Setelah beberapa saat, makan siang pun berakhir. Xavero melirik jam di ponselnya, memastikan waktu yang tersisa.
“Nona, beberapa jam lagi kita akan meeting. Kita harus segera kembali,” ucapnya dengan sopan.
Naura mengangguk, lalu menoleh pada daddynya. “Daddy, aku pamit dulu,” ucapnya sambil beranjak dari duduknya, diikuti oleh Xavero.
Nico hanya mengangguk singkat. “Hati-hati.”

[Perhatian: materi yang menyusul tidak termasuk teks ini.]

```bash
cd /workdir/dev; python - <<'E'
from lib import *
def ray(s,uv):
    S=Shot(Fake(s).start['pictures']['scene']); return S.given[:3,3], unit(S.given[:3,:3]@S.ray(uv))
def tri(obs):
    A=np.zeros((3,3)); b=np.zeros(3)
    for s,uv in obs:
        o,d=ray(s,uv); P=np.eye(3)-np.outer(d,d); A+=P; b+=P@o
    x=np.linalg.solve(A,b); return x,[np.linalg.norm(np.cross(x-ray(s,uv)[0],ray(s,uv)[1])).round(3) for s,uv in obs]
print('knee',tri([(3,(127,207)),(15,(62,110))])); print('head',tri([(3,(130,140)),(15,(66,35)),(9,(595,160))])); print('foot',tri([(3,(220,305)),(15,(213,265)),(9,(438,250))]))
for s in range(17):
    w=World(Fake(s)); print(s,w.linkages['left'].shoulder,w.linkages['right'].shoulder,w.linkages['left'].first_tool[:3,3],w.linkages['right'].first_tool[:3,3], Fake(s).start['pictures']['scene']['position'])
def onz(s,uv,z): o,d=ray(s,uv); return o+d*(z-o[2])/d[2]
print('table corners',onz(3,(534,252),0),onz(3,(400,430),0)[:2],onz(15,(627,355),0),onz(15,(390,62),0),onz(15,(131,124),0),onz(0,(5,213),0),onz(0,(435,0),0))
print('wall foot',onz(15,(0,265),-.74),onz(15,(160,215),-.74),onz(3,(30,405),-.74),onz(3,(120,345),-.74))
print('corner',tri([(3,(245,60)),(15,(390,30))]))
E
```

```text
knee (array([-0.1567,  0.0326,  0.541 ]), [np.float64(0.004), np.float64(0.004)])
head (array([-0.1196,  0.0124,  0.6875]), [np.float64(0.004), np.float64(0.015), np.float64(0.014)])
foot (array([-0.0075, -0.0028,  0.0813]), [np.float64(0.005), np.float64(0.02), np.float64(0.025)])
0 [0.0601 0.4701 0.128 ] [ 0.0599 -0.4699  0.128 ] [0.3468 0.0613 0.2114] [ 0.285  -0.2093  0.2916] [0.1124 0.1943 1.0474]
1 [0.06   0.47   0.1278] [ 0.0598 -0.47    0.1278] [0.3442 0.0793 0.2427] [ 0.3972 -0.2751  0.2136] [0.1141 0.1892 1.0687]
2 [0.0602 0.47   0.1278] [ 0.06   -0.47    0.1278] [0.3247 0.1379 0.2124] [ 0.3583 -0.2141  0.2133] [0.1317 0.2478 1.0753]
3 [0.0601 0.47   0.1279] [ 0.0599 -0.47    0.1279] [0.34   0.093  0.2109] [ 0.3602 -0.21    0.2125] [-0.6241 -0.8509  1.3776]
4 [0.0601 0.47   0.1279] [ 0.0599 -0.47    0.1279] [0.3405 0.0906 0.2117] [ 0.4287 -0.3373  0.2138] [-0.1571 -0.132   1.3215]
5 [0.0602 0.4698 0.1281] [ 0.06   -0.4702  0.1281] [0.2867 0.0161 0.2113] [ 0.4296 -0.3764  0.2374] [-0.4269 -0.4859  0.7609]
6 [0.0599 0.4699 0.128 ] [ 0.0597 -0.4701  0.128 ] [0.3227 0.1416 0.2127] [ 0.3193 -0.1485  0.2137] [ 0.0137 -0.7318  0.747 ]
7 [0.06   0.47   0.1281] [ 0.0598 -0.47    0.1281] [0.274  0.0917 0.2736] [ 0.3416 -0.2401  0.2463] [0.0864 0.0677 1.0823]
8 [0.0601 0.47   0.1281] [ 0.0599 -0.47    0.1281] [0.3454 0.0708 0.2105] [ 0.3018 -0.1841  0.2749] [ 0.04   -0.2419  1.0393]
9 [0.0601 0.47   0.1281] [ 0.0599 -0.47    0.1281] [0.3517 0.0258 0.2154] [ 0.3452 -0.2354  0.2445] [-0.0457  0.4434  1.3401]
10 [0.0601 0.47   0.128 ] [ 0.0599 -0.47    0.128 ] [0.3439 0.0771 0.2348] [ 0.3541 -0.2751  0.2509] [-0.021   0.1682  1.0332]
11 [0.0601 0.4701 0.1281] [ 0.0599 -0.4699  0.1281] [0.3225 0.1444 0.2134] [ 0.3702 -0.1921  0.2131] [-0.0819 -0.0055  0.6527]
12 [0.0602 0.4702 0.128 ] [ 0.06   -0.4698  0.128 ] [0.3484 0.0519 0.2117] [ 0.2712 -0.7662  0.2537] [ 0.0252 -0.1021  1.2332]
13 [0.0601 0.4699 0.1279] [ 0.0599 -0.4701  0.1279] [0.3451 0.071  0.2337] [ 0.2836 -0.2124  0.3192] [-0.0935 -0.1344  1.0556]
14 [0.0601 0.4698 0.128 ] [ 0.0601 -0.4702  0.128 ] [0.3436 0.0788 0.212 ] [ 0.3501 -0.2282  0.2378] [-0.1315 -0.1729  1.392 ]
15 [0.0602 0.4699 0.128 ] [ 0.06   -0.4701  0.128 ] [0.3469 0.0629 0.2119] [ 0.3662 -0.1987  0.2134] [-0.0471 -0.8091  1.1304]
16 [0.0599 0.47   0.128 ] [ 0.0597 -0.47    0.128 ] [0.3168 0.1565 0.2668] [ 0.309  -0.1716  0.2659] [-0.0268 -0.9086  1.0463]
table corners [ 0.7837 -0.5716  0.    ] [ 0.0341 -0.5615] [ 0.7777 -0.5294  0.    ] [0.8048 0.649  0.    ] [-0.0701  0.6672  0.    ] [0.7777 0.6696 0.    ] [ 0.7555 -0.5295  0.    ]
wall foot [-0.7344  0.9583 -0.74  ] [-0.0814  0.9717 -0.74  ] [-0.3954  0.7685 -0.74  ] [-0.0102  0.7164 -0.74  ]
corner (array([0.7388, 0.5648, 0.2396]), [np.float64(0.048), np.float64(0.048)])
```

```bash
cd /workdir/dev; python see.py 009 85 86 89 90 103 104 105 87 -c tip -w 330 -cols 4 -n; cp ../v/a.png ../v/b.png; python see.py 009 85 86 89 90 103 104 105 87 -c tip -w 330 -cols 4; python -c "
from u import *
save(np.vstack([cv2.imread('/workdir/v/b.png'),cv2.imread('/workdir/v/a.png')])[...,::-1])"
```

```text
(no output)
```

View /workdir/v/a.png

Xavero menunduk sopan pada Nico. “Saya permisi, Tuan.”
“Hm.”
Setelah Naura dan Xavero meninggalkan restoran, Nico tetap duduk di tempatnya. Ia menatap foto yang terpampang di layar ponselnya, sorot matanya berubah dalam.
“Dia sangat mirip… seperti waktu masih muda,” gumamnya pelan.
Tanpa membuang waktu, ia langsung menghubungi seseorang.
“Temui gue malam ini di tempat biasa. Ada hal penting.”